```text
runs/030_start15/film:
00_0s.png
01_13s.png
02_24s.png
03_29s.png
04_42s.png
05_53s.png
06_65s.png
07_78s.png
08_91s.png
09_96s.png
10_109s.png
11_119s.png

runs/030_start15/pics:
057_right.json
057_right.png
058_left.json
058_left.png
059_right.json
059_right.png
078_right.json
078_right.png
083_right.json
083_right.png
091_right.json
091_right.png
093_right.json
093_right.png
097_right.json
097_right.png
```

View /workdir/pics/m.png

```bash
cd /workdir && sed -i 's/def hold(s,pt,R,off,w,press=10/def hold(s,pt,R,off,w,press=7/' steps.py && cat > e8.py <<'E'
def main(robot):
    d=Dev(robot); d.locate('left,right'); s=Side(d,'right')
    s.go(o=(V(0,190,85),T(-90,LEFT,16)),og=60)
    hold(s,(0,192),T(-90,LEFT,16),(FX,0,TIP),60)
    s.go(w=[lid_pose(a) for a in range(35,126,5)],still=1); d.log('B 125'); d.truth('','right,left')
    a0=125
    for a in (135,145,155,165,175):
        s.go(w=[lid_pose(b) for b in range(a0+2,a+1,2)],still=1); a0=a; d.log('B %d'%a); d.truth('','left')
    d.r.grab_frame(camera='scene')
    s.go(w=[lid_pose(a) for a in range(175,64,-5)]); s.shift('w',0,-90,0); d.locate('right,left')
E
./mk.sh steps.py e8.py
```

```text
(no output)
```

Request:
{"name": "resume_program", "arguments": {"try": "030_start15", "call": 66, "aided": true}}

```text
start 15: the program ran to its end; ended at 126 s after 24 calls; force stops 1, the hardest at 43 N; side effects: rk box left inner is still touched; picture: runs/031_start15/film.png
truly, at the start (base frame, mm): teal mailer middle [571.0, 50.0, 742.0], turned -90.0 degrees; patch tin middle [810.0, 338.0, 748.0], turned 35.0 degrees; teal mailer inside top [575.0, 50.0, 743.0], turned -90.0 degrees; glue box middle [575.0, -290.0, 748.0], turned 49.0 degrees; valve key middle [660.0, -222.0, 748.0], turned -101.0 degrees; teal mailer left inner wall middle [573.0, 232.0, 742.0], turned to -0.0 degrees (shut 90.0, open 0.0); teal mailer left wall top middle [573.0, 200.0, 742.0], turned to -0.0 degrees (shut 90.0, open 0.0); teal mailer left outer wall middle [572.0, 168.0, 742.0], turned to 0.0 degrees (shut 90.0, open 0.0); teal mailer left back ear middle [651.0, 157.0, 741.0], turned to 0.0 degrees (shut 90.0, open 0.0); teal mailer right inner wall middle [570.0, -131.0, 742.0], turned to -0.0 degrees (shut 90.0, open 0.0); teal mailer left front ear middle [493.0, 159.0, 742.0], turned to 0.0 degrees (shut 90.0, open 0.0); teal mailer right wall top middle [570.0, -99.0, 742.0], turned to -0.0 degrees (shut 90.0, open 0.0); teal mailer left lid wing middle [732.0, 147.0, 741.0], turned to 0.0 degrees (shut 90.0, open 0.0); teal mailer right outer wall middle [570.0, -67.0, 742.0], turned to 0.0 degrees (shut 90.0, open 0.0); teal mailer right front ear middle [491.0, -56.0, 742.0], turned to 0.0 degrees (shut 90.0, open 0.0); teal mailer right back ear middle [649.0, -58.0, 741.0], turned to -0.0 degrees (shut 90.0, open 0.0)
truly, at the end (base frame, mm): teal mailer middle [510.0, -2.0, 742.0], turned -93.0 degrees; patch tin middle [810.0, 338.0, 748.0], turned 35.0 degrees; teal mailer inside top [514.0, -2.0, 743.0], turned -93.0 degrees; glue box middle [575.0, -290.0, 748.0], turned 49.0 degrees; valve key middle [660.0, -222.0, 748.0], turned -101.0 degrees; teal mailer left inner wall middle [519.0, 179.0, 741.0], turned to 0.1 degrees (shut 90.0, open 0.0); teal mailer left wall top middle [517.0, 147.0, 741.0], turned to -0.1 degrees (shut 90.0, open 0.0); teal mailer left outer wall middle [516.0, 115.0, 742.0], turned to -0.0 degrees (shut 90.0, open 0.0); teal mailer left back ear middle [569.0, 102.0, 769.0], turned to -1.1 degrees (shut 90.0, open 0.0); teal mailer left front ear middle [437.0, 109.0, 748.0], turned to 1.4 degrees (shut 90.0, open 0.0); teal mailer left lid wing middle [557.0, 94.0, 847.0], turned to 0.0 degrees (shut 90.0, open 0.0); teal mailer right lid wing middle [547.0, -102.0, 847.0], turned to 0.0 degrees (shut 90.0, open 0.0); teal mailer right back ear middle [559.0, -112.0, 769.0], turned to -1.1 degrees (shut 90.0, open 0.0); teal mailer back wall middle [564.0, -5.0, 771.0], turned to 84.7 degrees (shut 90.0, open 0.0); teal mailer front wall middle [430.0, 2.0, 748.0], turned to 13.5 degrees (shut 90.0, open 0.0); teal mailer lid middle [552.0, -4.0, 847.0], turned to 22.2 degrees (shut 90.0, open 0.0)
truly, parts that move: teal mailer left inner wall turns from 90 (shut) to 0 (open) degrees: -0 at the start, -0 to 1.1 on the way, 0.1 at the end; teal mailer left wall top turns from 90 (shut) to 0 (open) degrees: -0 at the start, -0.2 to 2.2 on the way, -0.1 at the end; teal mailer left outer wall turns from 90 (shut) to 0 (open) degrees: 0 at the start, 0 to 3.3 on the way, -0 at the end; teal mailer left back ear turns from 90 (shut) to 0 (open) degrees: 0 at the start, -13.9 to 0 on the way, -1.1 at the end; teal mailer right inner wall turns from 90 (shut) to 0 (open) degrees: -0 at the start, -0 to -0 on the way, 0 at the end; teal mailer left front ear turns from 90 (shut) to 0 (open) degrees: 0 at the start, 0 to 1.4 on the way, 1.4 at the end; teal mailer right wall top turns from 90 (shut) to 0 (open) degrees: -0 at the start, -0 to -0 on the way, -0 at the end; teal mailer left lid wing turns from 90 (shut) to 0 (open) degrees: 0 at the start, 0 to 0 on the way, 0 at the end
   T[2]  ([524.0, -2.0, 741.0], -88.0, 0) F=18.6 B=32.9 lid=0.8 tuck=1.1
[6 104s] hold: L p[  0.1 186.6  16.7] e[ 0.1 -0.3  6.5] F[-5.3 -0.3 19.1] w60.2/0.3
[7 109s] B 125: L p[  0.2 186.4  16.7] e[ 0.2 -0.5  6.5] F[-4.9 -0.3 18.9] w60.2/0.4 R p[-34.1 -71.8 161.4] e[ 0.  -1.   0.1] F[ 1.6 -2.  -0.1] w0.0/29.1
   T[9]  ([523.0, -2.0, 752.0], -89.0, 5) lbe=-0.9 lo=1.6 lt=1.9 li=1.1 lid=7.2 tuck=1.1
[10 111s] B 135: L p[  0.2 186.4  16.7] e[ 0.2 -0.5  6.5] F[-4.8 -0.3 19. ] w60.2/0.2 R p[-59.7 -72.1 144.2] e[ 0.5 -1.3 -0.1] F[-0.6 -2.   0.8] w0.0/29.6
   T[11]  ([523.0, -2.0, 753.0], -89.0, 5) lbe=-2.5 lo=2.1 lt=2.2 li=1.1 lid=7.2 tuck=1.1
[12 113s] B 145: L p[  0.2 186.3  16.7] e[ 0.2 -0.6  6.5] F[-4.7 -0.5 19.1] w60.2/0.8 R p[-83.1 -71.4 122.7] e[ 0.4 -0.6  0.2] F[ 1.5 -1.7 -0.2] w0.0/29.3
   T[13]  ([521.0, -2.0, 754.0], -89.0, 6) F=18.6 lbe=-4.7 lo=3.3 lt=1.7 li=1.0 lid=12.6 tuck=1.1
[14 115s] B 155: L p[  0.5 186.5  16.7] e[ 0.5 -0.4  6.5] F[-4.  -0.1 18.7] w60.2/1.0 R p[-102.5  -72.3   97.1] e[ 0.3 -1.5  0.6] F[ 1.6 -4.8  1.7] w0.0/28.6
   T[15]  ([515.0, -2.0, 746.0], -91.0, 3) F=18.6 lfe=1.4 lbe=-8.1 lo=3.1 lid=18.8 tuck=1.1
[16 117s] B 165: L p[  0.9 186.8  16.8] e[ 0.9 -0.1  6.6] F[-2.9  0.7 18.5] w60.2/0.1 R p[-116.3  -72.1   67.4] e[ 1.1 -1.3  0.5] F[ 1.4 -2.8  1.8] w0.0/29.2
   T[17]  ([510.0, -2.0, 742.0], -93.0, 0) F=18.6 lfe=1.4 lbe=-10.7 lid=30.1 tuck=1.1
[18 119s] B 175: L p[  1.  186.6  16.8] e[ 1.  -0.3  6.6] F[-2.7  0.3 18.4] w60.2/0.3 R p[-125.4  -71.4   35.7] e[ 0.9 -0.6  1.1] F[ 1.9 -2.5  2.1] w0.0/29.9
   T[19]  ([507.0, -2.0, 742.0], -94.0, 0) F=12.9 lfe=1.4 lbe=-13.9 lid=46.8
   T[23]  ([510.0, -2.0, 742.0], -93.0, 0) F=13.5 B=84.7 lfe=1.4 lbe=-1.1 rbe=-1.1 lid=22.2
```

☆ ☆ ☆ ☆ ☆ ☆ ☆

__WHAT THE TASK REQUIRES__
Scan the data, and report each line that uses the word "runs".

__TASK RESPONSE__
runs/030_start15/film:
runs/030_start15/pics:
start 15: the program ran to its end; ended at 126 s after 24 calls; force stops 1, the hardest at 43 N; side effects: rk box left inner is still touched; picture: runs/031_start15/film.png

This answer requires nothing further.